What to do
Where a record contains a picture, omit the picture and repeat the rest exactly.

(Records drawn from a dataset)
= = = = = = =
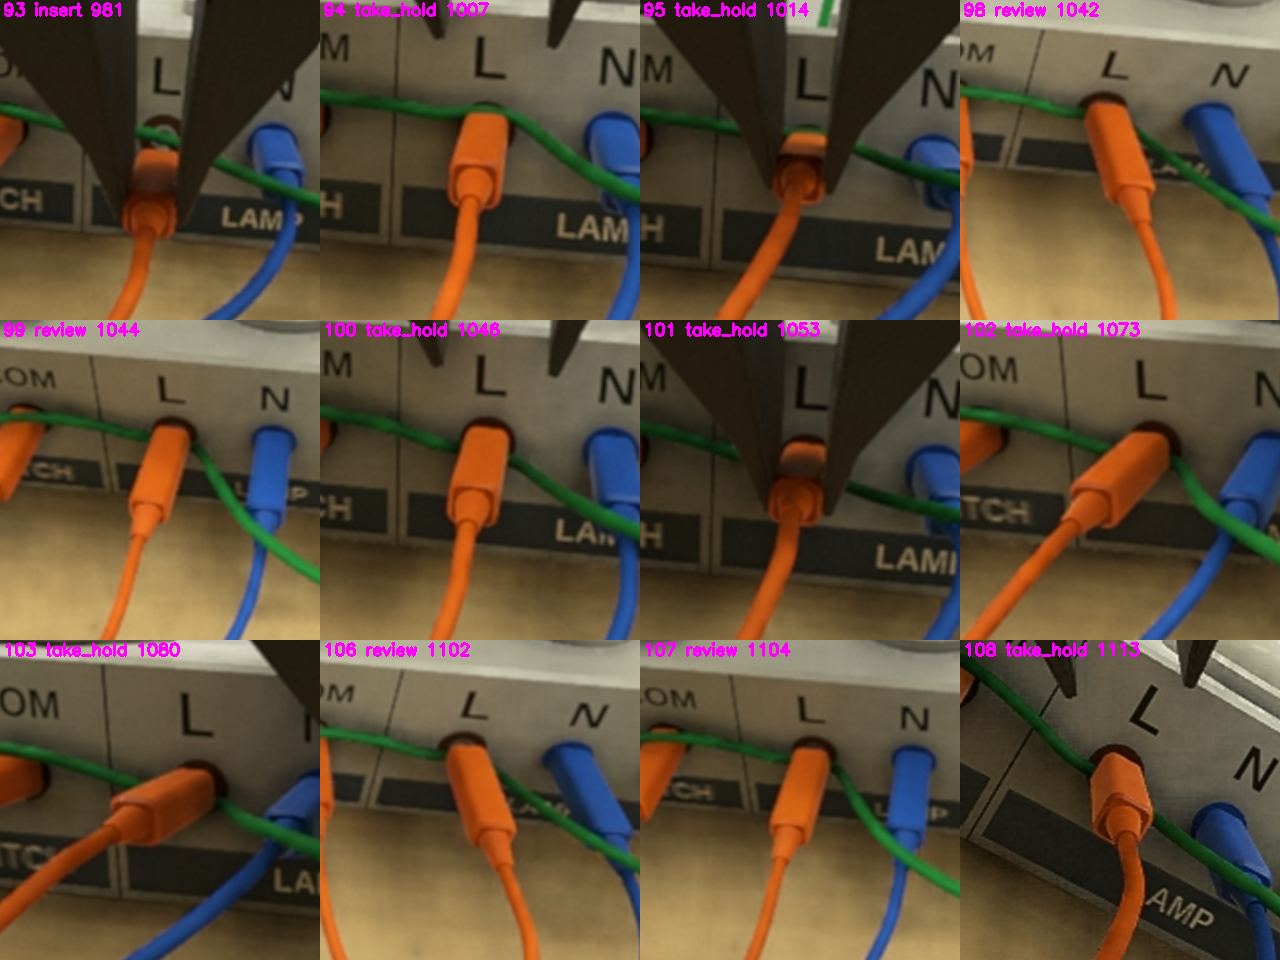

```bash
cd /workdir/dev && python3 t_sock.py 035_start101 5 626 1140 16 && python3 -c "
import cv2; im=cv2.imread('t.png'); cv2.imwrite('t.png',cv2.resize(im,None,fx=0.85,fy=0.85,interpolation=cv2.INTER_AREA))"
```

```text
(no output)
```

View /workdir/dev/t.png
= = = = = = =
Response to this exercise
```bash
cd /workdir/dev && python3 t_sock.py 035_start101 5 626 1140 16 && python3 -c "
import cv2; im=cv2.imread('t.png'); cv2.imwrite('t.png',cv2.resize(im,None,fx=0.85,fy=0.85,interpolation=cv2.INTER_AREA))"
```

```text
(no output)
```

View /workdir/dev/t.png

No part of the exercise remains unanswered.